The state of today’s economy is forcing healthcare providers to take a closer look at revenue cycle management – and many companies to refine their RCM offerings.
The latest to bolster its portfolio is ClaimTrust, a Murfreesboro, Tenn.-based developer of RCM tools for hospitals. The company, founded in 1998, launched its InSight Revenue Cycle Solution on Tuesday, looking to transform its claims scrubbing product to an end-to-end RCM tool.
“We have to take the entire continuum of the revenue cycle into consideration in order to be effective,” said Joe Ferro, the company’s president and CEO. That includes registration, scheduling and order-entry, he said.
Working with the company’s Workflow and Claim Editor platform, the new solution operates in conjunction with hospitals and payers. Tools include a medical necessity database, which reviews and compares diagnosis and procedure codes with a payer’s medical necessity rules to avoid denials, a claims scrubber, a variance analyzer and a denials tracker.
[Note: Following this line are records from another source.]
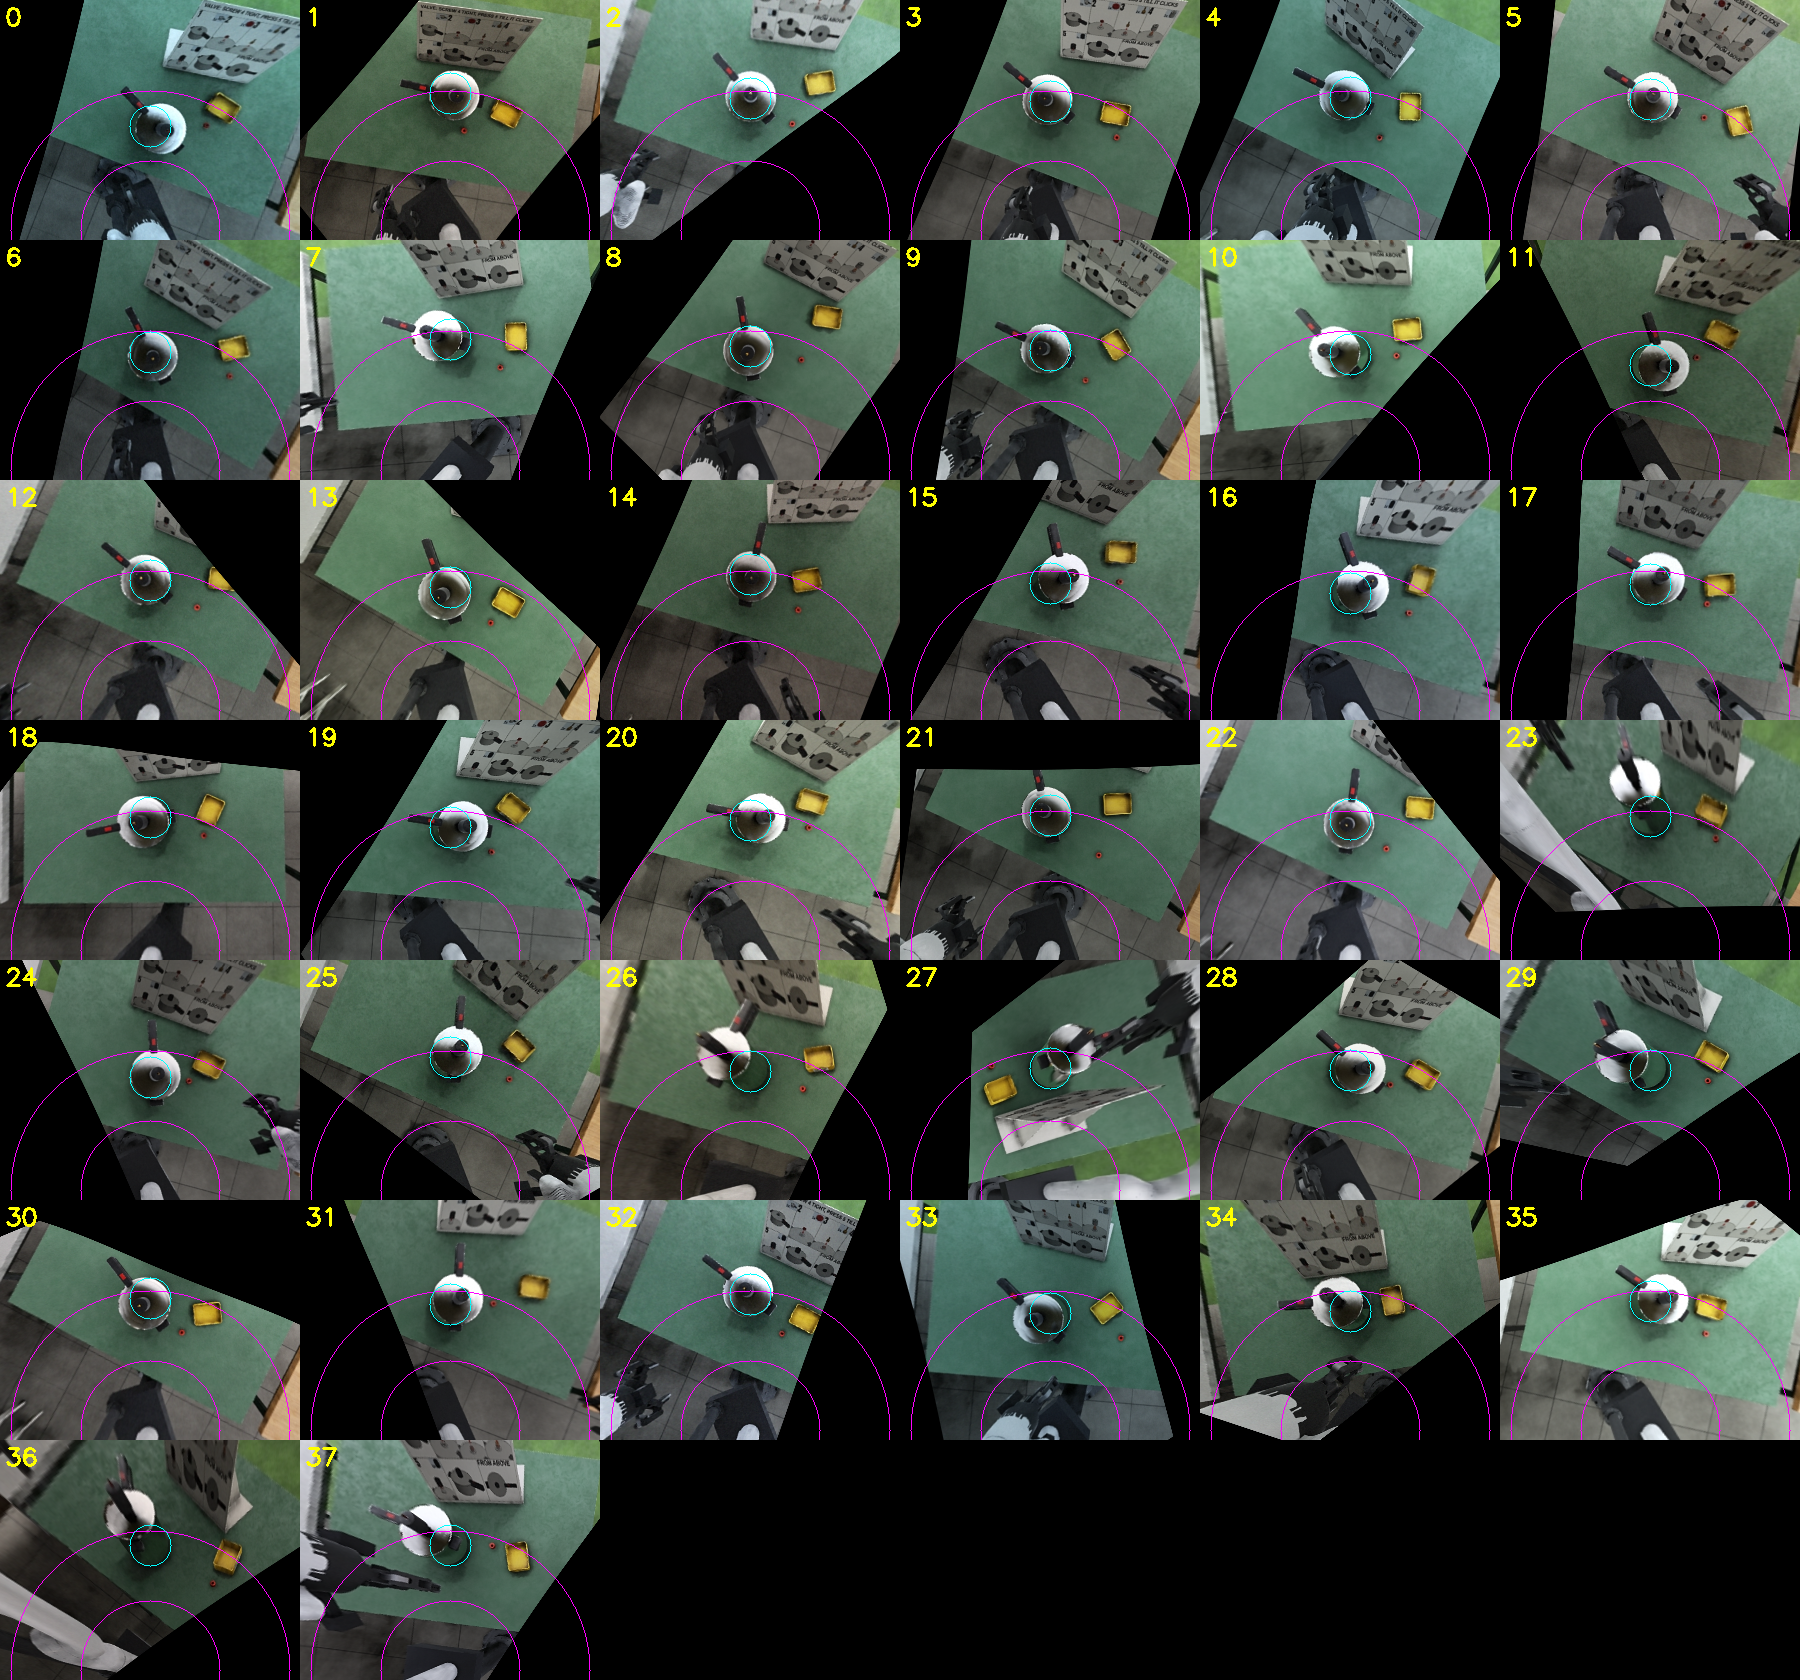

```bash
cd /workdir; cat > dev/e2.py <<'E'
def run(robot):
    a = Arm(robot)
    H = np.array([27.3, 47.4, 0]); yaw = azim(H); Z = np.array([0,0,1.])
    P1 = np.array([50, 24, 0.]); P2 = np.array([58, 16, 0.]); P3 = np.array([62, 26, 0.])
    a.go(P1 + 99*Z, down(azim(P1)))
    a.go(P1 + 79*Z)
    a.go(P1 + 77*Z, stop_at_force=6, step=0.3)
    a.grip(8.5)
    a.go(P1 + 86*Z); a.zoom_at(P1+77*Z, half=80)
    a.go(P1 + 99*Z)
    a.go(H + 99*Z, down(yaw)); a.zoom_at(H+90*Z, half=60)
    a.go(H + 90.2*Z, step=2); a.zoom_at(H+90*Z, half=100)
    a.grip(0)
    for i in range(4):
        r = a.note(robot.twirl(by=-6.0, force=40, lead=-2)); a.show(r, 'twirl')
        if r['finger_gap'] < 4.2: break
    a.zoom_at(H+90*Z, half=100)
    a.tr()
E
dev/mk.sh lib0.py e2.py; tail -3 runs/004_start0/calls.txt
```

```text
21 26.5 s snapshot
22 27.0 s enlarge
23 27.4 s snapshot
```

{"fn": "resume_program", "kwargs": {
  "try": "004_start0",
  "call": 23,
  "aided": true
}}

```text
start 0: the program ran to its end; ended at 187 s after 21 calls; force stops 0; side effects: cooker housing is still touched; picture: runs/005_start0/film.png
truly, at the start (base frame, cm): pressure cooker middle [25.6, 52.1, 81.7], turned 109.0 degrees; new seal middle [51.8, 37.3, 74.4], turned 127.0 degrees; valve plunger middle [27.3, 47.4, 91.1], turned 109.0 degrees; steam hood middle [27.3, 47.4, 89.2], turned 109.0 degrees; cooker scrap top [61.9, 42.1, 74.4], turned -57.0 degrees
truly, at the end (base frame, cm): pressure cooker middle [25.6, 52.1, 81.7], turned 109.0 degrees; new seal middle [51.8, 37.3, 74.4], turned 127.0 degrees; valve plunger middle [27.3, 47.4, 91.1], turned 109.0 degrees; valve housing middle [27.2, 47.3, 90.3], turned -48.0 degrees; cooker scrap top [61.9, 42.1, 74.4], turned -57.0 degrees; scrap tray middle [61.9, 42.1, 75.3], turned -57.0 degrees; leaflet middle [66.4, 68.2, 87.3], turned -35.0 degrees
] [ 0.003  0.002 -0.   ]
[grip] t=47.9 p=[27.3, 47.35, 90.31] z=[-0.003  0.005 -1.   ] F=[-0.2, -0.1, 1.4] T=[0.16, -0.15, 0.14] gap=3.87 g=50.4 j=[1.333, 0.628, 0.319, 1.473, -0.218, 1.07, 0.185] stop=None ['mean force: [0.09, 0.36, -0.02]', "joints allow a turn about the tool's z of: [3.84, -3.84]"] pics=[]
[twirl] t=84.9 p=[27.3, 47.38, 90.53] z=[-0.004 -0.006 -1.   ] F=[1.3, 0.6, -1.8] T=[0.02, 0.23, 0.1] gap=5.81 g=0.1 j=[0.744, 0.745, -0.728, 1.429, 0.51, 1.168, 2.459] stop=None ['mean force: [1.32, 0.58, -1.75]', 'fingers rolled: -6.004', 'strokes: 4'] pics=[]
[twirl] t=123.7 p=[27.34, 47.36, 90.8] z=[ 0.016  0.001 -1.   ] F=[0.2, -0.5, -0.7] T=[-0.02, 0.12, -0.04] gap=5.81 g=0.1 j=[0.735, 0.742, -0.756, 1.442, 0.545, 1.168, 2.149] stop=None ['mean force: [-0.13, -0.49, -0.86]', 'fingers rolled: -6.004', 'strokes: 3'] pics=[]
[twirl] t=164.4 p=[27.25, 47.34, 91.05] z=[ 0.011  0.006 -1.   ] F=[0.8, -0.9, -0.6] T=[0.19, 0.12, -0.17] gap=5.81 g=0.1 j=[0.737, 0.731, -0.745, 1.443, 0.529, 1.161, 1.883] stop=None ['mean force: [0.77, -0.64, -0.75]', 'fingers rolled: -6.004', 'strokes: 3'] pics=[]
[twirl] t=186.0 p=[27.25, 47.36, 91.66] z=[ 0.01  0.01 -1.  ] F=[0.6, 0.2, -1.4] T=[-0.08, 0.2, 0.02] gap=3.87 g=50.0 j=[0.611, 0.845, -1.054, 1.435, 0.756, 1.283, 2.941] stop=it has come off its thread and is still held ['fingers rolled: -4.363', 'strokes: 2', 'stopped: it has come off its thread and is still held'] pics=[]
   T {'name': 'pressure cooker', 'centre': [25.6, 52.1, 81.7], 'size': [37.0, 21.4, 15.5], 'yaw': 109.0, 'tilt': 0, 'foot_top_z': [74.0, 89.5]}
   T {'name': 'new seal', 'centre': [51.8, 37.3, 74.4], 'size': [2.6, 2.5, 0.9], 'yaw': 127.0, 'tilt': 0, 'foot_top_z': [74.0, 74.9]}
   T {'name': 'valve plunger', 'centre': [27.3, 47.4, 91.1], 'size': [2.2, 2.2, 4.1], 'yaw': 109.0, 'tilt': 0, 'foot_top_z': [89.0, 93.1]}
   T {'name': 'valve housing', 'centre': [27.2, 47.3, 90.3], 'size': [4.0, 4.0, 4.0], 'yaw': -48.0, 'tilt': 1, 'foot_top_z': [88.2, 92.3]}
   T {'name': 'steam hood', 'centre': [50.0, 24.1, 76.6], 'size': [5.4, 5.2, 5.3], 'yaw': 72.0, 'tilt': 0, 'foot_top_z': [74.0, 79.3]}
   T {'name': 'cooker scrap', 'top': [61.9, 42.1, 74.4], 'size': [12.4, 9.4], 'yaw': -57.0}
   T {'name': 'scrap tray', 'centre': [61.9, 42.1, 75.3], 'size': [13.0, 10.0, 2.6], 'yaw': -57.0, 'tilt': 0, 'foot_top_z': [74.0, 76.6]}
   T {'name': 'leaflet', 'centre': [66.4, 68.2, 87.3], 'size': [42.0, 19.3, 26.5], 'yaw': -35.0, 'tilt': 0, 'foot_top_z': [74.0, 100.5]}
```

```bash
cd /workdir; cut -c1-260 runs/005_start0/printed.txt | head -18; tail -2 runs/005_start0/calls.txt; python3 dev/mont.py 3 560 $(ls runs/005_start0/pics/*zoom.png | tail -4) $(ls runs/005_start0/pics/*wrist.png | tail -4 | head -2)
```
According to Ferro, ClaimTrust will add new tools this fall, including a RAC module to handle the Centers for Medicare and Medicaid Services’ Recovery Audit Contractor program and a payment variance analyzer, which will calculate reimbursement on every claim edited at the time of billing.
Ferro said hospitals are struggling to keep up with the complex world of revenue cycle management, where each payer has its own codes and rules. “We have to translate all that information put it in a format that is easily understood,” he said. “We can get the claims out the door quicker and with more accuracy and efficiency, which results in new net revenue.”
According to a white paper prepared by Karen Bowden, the company’s president of consulting, hospitals generally don’t go after that final 5 percent of revenue in the collections process because it costs more to pursue the claims than they’re worth. With the average clean claims rate for hospitals at 75 percent to 85 percent, and 15 percent of a hospital’s total costs spent on the payment process, that’s a lot of money left on the table.
“The good news is that today, best practices, analytics and revenue-cycle technologies have reached the point where hospitals can achieve substantial revenue improvements for relatively small investments in time, technologies or services,” Bowden wrote. “The cost to collect, especially from payer organizations, can be reduced to the point that near 100 percent collection has now become an attainable and sustainable goal.”